A researcher in Mazatlán writing a paper about marine life along the Mexican coast had asked to borrow a piece of the rare sample. Rai was extracting a small yet precious piece to be delivered by hand to Tucson then picked up and taken to Mazatlán.
“It’s a good feeling to know that we’re helping researchers and professors from all over the world develop new knowledge about marine life,” Rai said.
College alumni who participated in the museum’s work-study program credit the real-world experience for helping them to obtain work once they graduated.
Jennifer McCard, 22, worked at the museum her entire undergraduate career as an environmental studies major. Minoring in international relations, she graduated in December 2006.
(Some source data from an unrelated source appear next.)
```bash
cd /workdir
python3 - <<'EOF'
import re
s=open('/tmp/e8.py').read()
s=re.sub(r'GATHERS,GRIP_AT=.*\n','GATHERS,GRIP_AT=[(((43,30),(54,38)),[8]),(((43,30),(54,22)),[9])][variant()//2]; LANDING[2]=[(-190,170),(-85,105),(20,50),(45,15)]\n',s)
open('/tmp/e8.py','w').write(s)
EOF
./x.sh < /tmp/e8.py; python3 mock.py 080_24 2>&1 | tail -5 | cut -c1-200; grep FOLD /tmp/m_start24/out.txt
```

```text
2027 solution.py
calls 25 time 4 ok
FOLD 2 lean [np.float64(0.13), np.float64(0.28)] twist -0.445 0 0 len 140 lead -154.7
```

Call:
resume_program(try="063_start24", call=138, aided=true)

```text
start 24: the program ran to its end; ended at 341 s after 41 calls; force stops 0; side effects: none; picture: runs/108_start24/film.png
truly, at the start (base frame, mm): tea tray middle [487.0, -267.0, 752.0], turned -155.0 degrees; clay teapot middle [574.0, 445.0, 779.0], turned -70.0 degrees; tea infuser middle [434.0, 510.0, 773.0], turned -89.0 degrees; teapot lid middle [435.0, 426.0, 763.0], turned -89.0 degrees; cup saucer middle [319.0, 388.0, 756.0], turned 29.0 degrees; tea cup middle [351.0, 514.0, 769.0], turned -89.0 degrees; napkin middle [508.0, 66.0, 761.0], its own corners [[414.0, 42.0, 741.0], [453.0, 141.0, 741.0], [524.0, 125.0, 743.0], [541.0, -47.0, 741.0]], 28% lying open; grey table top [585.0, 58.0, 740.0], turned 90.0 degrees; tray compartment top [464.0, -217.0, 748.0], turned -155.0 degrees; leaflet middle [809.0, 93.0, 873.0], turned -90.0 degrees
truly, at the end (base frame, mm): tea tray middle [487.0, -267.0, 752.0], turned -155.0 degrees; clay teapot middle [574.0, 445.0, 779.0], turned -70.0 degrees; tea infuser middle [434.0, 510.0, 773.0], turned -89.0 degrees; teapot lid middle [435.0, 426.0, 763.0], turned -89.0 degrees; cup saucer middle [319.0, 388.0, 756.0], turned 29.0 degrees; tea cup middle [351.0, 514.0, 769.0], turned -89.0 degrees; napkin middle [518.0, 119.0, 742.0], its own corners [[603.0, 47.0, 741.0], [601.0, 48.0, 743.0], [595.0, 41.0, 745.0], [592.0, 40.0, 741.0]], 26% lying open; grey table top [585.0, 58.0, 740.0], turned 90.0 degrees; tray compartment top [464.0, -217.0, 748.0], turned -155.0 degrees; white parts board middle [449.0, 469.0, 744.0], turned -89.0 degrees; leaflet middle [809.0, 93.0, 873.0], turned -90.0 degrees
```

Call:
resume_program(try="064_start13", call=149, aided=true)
After graduation she returned home to Soldotna, Alaska, and was hired by the Kenai Watershed Forum, a nonprofit organization dedicated to maintaining water quality on the Kenai Peninsula.
“The databasing skills I learned at the museum were the reason they hired me,” she said. “The hands-on experience really added to my education because it was so different from what I was doing in the classroom.”
Regina Wetzer, director of the museum’s Marine Biology Biodiversity Processing Center and research scientist in the crustacea division, said she cherishes the students and their help.
“They are wonderfully energetic and bright students,” said Wetzer, also an adjunct professor in the College. “I don’t know how we would function without them.”